Introduction: Rhinosporidiosis is an enigmatic disease with many unsolved queries right from taxonomy to treatment. This study has been done to understand the disease characteristics with a peek into the lesser known immunological aspects of it by studying the changes in levels of certain primarily cell-mediated immunity (CMI)-specific cytokines in rhinosporidiosis patients.
Materials And Methods: A prospective observational study was performed. Detailed epidemiological and clinicoradiological assessment was done along with selected inflammatory and immunological markers. The tests for immunological parameters were done by ELISA and CLIA and data were compiled and analyzed using appropriate statistics.

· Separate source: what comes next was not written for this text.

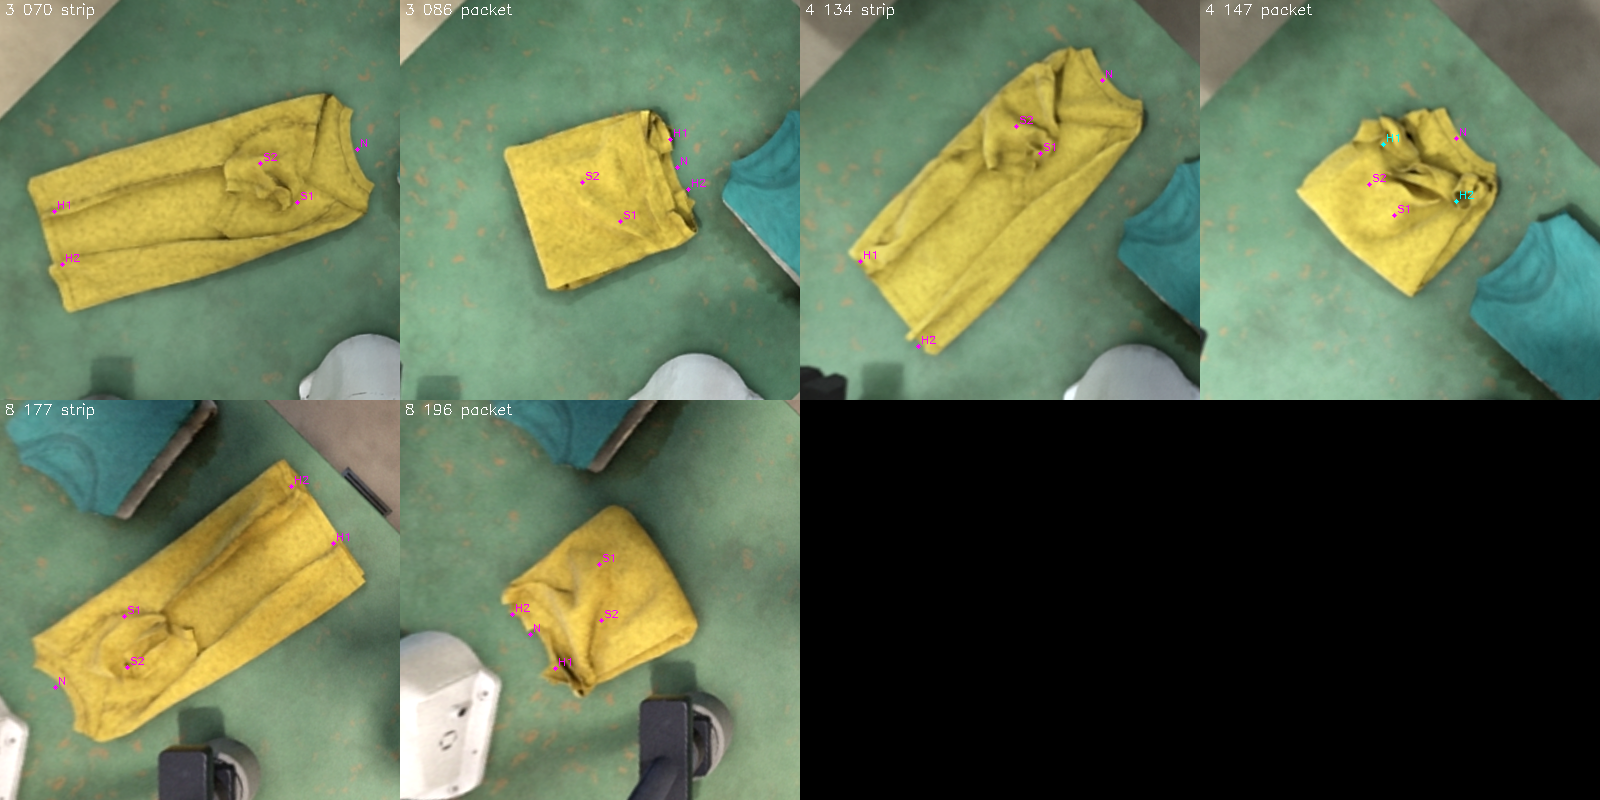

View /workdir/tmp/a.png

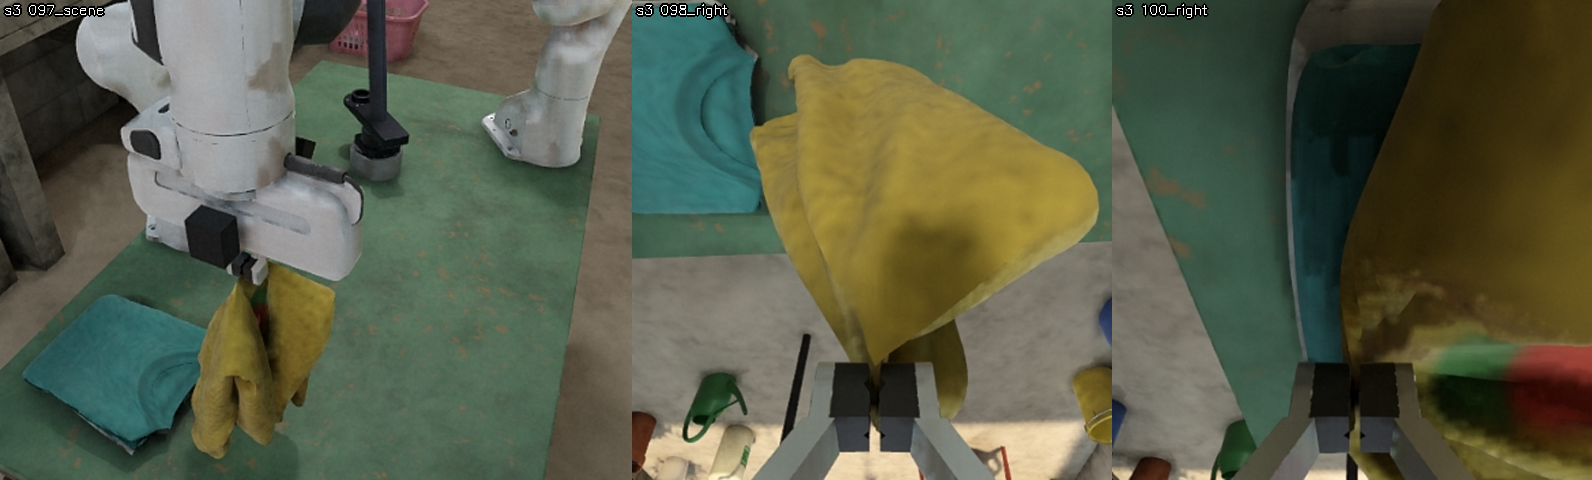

Results: Disease showed male predominance and all patients gave a universal pond bathing history. Majority patients had O+ve blood group. Right side was affected most with nasal obstruction being commonest symptom. Nasal cavity was involved in majority of cases with inferior turbinate and meatus being sites of maximum occurrence and attachment. Nasopharynx, oropharynx were other involved sites. Extra-nasal sites included skin and parotid gland. Endoscopic and CECT findings were similar and confirmed intraoperatively. Tests for inflammatory markers showed no significant change in patients. Immunological markers -IL-6, TNF-beta- levels showed significant increase though no such increase was found with IFN-gamma levels.
Conclusion: Rhinosporidiosis has a definite epidemiological and clinical-radiological profile. A clear association with exposure to contaminated water is present which could not be further associated with disease duration or recurrence. The immunological profile needs to be further investigated upon since it remains quite elusive.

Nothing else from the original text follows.